Decrease factory downtime in 24-VDC power distribution with advanced load diagnostics

Other Parts Discussed in Post: TPS274C65

In Industry 4.0, the amount of diagnostic data is growing each year, enabling systems to become smarter, remain online longer and – in the end – increase productivity. In programmable logic controller (PLC) systems, robotics and machine tools, one area that is still traditionally lacking diagnostic data is 24-VDC power, which distributes power to different control systems in a factory.

If something goes wrong with 24-VDC power distribution, the lack of load diagnostic data often requires long debugging checklists full of rudimentary steps (such as “Is the power-good LED green or red?”) or intrusive investigations such as module disassembly, which increases downtime and decreases productivity.

Current sensing is a load diagnostic that when added to a 24-VDC power distribution network improves data collection, making it possible to diagnose overload currents, wire breaks and aging mechanical systems, or identify whether a load turned on correctly or not all.

The ability to sense current with an analog-to-digital converter (ADC) and a current-sense amplifier or high-side switch with integrated current monitoring has always been available. However, given factors such as isolation barriers, the limited number of ADC channels, or the routing of ADC channels, the implementation of current sensing can be expensive or difficult. 

One way to add current sensing while not overcomplicating a system would be to use a high-side switch with an integrated ADC. The TPS274C65 packs four 65-mΩ high-side switches into a 6-mm-by-6-mm quad flat no-lead package which leads to a reduction in power dissipation of 38% versus similar industrial high-side switches available in the market. The high-side switch channels and ADC are controllable and configurable through Serial Protocol Interface communication. Integrating the current-sense circuitry and ADC in the TPS274C65 enables it to transfer current-sense data over isolation barriers in digital output modules and reduce the routing of ADC channels, since all of the routing occurs inside the chip. Additionally, the device can also sense the temperature of the internal metal-oxide semiconductor field-effect transistors (MOSFETs) and sense voltage on the input and outputs.

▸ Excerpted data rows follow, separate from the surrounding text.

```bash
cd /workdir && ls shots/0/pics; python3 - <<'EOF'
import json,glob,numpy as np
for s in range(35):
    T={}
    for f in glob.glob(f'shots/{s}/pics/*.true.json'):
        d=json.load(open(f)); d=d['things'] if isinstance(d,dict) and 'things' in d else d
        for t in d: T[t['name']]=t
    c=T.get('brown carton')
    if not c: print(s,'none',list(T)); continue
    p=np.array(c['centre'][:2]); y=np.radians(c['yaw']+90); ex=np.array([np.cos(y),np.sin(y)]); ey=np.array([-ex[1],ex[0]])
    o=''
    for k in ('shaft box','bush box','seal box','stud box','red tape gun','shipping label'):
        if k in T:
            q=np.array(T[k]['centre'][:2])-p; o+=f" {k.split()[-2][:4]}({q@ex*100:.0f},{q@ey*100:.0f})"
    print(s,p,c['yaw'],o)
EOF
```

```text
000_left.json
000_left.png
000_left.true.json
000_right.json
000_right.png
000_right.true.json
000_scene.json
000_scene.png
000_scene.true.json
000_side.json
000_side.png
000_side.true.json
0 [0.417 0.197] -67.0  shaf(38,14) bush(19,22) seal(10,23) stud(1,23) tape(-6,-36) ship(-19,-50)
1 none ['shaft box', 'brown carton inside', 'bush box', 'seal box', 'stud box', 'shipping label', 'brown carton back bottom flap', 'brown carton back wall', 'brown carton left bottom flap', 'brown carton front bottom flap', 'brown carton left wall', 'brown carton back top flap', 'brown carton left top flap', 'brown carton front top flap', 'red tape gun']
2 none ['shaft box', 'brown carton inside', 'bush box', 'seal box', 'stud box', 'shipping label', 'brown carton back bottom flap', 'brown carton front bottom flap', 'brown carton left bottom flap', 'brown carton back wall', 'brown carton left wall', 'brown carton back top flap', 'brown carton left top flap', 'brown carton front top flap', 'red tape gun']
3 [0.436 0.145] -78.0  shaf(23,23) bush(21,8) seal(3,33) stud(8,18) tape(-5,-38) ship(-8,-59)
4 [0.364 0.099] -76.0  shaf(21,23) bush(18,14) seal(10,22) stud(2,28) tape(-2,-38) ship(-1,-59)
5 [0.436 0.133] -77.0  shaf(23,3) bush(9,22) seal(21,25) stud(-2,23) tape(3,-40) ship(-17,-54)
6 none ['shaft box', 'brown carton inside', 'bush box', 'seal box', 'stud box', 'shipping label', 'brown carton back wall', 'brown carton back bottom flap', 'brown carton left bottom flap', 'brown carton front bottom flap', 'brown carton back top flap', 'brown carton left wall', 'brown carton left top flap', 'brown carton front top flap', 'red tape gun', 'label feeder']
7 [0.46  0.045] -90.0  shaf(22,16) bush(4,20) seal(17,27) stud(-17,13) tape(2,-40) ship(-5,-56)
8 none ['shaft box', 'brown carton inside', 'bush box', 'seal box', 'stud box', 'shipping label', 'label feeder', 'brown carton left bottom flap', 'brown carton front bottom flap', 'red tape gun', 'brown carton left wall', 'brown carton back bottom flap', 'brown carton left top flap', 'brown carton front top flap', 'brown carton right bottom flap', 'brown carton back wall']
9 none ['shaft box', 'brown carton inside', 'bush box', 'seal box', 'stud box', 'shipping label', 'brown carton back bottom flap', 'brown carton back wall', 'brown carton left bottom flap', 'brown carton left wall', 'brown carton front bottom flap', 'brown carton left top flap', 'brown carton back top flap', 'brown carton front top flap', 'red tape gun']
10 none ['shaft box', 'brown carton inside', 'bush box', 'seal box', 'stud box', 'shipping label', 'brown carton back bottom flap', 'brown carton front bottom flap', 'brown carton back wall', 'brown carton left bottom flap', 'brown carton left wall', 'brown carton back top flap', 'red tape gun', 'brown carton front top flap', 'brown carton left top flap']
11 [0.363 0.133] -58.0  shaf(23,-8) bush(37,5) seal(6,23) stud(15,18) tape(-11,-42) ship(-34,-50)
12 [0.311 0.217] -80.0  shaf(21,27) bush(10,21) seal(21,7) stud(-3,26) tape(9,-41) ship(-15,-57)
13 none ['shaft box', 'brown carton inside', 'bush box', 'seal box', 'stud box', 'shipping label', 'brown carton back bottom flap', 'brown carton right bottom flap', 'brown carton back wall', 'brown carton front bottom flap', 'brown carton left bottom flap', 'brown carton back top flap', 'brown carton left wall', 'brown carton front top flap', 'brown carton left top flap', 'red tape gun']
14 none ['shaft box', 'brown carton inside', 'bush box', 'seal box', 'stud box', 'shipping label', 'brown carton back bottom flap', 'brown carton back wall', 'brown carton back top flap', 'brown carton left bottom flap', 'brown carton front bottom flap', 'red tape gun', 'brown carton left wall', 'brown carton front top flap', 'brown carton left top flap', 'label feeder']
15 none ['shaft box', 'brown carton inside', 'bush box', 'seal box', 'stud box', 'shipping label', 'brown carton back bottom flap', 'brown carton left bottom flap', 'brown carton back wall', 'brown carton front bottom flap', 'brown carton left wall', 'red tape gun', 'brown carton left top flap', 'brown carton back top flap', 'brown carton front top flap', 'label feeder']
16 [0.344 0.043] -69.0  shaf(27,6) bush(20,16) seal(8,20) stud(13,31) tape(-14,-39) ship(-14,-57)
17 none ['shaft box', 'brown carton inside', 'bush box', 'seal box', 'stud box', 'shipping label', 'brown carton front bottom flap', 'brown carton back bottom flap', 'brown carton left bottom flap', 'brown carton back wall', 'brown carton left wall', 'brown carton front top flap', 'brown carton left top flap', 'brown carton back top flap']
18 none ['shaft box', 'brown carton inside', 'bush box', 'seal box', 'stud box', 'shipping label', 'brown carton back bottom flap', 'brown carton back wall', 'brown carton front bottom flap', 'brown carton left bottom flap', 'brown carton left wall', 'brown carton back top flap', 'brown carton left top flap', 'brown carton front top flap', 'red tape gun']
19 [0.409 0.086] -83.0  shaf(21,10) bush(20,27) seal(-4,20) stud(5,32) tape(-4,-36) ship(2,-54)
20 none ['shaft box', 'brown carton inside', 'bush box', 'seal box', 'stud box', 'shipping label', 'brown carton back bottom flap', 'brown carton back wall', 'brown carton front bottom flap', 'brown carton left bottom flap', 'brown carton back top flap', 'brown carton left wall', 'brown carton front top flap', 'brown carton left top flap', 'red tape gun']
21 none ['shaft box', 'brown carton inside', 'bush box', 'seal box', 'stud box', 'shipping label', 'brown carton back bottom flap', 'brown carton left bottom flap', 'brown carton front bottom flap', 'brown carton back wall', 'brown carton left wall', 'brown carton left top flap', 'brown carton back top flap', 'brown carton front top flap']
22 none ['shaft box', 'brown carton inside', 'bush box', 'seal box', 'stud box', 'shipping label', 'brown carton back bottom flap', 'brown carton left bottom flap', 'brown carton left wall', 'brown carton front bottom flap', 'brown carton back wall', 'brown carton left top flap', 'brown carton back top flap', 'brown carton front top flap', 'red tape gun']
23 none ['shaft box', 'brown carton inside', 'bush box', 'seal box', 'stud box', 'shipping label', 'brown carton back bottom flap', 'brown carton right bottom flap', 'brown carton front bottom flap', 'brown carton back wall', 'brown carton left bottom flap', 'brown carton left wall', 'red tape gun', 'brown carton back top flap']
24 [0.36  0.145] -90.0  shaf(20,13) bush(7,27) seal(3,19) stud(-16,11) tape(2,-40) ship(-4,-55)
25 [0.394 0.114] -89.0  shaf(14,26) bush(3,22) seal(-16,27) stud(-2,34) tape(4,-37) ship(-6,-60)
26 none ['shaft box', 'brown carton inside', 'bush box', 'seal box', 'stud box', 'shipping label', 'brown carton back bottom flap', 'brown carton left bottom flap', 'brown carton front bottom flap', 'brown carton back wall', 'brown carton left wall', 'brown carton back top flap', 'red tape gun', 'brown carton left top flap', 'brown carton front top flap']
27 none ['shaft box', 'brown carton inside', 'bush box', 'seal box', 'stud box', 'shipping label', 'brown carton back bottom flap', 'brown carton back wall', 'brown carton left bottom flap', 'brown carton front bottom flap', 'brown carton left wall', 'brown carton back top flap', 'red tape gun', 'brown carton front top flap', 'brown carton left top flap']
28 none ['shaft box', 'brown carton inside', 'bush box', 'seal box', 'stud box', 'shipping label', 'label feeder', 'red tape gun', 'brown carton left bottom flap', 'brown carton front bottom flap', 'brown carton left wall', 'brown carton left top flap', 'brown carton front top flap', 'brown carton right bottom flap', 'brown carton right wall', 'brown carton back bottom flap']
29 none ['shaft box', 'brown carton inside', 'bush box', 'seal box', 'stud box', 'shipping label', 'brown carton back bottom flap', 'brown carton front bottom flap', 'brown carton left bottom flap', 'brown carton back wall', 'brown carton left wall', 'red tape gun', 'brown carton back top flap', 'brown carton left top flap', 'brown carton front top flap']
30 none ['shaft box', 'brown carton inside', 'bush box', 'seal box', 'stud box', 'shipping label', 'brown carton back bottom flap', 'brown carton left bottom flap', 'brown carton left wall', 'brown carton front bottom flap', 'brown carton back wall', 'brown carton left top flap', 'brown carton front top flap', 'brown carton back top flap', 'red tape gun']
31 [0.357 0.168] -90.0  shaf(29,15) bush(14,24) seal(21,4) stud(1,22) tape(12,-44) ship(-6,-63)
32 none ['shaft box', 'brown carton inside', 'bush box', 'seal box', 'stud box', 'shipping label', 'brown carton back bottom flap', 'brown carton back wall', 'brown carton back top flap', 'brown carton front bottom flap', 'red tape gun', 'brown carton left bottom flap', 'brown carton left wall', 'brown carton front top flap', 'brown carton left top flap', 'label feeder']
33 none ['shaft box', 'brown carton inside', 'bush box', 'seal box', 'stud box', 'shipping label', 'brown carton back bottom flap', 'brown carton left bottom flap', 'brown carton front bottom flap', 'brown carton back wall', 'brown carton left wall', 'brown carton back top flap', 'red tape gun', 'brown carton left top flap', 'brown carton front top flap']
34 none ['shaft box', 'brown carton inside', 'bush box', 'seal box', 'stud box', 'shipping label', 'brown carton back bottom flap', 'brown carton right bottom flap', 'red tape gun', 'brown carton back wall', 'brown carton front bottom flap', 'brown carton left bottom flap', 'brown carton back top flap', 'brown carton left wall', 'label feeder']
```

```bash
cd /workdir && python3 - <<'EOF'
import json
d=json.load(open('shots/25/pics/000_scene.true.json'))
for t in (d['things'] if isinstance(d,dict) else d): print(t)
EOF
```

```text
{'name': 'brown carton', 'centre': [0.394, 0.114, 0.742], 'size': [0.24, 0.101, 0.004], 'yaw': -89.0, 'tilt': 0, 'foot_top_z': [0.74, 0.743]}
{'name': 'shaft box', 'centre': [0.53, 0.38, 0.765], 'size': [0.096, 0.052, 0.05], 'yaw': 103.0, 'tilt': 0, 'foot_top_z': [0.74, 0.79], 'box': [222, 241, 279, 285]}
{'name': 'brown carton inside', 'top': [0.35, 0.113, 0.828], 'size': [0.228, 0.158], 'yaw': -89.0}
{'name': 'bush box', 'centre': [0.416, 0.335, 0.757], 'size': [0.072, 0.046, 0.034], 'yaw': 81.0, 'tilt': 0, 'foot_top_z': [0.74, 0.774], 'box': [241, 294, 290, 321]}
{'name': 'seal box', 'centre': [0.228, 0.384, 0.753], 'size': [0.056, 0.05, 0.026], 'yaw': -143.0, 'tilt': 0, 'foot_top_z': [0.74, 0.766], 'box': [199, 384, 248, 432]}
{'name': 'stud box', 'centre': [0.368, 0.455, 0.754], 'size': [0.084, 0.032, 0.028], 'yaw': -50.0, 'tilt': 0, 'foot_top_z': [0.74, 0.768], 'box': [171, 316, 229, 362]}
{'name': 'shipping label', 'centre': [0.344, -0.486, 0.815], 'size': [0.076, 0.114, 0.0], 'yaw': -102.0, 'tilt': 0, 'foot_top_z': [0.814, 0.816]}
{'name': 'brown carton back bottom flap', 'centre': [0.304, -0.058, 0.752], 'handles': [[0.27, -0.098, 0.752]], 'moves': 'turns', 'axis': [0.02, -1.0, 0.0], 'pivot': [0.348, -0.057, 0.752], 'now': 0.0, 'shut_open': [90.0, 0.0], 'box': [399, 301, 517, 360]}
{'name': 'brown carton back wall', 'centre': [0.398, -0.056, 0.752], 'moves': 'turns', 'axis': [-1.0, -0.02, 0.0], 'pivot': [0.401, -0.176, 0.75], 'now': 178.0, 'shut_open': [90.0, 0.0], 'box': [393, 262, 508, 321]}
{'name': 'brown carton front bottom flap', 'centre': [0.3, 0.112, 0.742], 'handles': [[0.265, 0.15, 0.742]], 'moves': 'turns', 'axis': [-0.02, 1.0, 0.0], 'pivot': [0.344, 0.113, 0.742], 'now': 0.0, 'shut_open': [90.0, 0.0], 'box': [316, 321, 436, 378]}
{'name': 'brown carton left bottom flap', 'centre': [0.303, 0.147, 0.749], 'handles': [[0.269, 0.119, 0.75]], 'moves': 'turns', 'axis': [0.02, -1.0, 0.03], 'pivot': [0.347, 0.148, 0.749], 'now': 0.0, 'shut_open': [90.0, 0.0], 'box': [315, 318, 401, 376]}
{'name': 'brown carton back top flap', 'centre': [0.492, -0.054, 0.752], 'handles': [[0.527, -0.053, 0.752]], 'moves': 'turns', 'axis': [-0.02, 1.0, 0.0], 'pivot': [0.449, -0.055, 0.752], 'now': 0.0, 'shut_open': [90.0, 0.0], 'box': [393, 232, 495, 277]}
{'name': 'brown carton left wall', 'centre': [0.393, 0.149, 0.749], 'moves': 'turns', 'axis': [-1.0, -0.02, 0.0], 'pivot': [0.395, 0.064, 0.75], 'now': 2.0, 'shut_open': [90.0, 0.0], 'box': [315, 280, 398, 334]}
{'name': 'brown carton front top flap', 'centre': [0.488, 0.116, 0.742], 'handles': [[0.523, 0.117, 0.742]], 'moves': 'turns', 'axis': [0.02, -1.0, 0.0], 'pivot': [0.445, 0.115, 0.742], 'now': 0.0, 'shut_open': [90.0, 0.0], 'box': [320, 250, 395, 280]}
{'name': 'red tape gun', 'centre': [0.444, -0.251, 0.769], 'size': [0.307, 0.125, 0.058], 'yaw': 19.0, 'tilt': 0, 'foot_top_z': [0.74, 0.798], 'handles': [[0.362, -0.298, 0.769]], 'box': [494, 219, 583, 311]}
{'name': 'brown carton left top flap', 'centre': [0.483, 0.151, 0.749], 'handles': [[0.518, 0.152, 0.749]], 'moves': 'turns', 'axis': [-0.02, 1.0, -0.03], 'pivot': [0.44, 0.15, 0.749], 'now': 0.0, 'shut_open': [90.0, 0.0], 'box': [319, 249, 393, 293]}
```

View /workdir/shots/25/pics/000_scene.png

Figure 1 is a block diagram illustrating how the TPS274C65 in a digital output module helps increase the amount of data sent back to the PLC controller over the isolation barrier.


Figure 1: The TPS274C65 in a digital output module application

Let’s focus now on the TPS274C65’s use in factory applications such digital outputs; remote input/output (I/O) modules; and larger systems such as robots, computer numerical control machines and multicarrier systems. 

Using current sensing to shorten debugging checklists

As I mentioned above, without diagnostic data, repairing systems can lead to long debugging checklists or intrusive investigations such as module disassembly. This can be problematic for complex systems such as robots and machine tools. The integrated ADC in the TPS274C65 enables both on-site and remote checks to determine the correct distribution of power to the different sensors, relays and subsystems, which helps eliminate potential root causes and enables users to identify problems more quickly. Such monitoring also lets users know if a subsystem is not working properly – for example, they could bring a spare part if on-site debugging is required.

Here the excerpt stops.